27.コーヒーと天馬(1)
師走の空は、実香の心のように良く晴れていた。
自然と鼻歌も出てくるご機嫌な実香さんに対して、落ち込んだように暗い表情の連。
そんな連をニヤニヤと、笑いを浮かべながら見ている店長。
「なんで俺のことをニヤニヤしながら見ているんですか。仕事してくださいよ」
面白くなさそうに、店長に言う連。
「そりゃぁ、お前。そんなに暗い顔されてたんじゃ店が暗くなる。
実香のように明るく、笑顔を出して仕事してくれないと」
「俺だって、そうしたいですよ」
「気持ちの問題だろ」
「失ったものが大きすぎます」
「手に入れてないんだから、失ってもいないだろ」
さすが年の功だ、鋭い。
「……もう、いいです。店長には分かりませんよ」
「そうやって、ガキみたいに拗ねるな。だから、振り向いてもらえないんだよ」
「だ・誰が振り向くって言うんですか!」
心の中を読まれたようで、うろたえながらも、何とか立て直そうとする連だが、店長相手ではどうすることもできないようだ。

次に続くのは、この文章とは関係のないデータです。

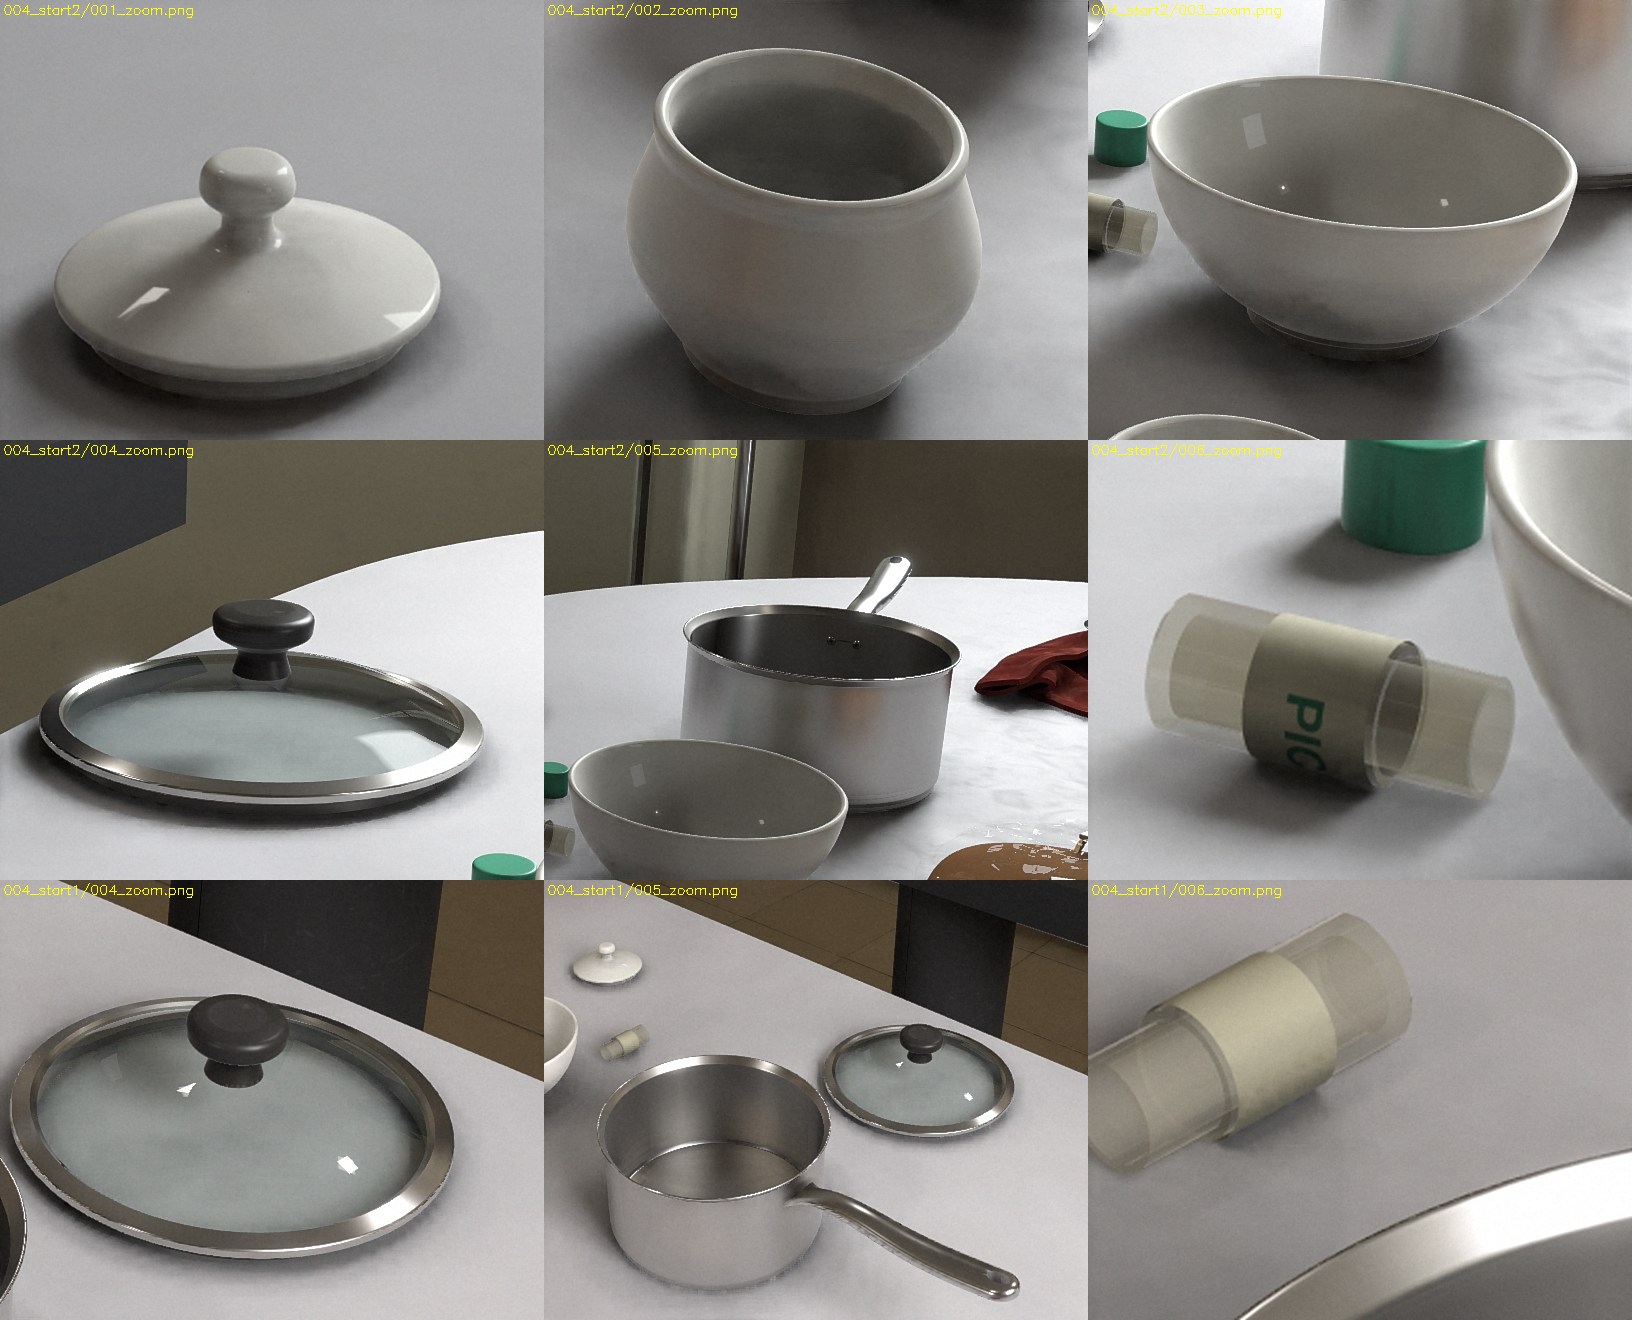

「大体、俺が落ち込んでいるかなんて、店長に分かるわけないじゃないですか!
店長に何が分かるっていうんですか! 店長みたいなおじさんに。
もう恋なんて遠い過去の人に……分かるわけないですよ」
勢い込んで言ってはみたが、だんだんと語尾が消え入るように小さくなってくる。
店長はそんな連を、面白いヤツだなという顔で見ているのだ。
格好のおもちゃになっていることに、連は全く気がついていないようだ。
「何をしているの? 手が止まってるわよ。店長も、暇つぶししてないで、時間があるなら厨房の掃除をしてください」
店先の掃き掃除を終えて、店内に入ってきた実香が二人を見て言った。
それはまるで、男子が掃除をサボっているのを見咎めた女子のようだ。
二人は顔を合わせると掃除に取り掛かった。
店を開けて一時間もすると、ちらほらと客の姿が見えてくる。
忙しすぎるということはないが、それでも多少は狭い店内を歩き回らねばならない時間があるものだ。
常連が新聞を広げながら、コーヒーを飲んでいたり、商店街の人がクリスマスキャンペーンを開催するからと、広告を持ってきたり、犬の散歩途中の親子が暖を取りに寄ったりと、結構いろいろな人が出入りするのだ。
そんなにぎやかな時間が過ぎると、いつもののんびりとした、佇むだけの時間がやってくる。
実香と連はカウンターに背をもたせ掛けるように、のんびりと店内に流れる音楽に耳を傾けていた。
時々、思い出したように幸せそうな笑みを浮かべる実香とは対照的に、実香をチラチラと盗み見ては、深くため息を吐く連。
厨房では、新メニューを模索中の店長。
毎度のことだが、新メニューだと言って作るものに美味しいものがないのが残念である。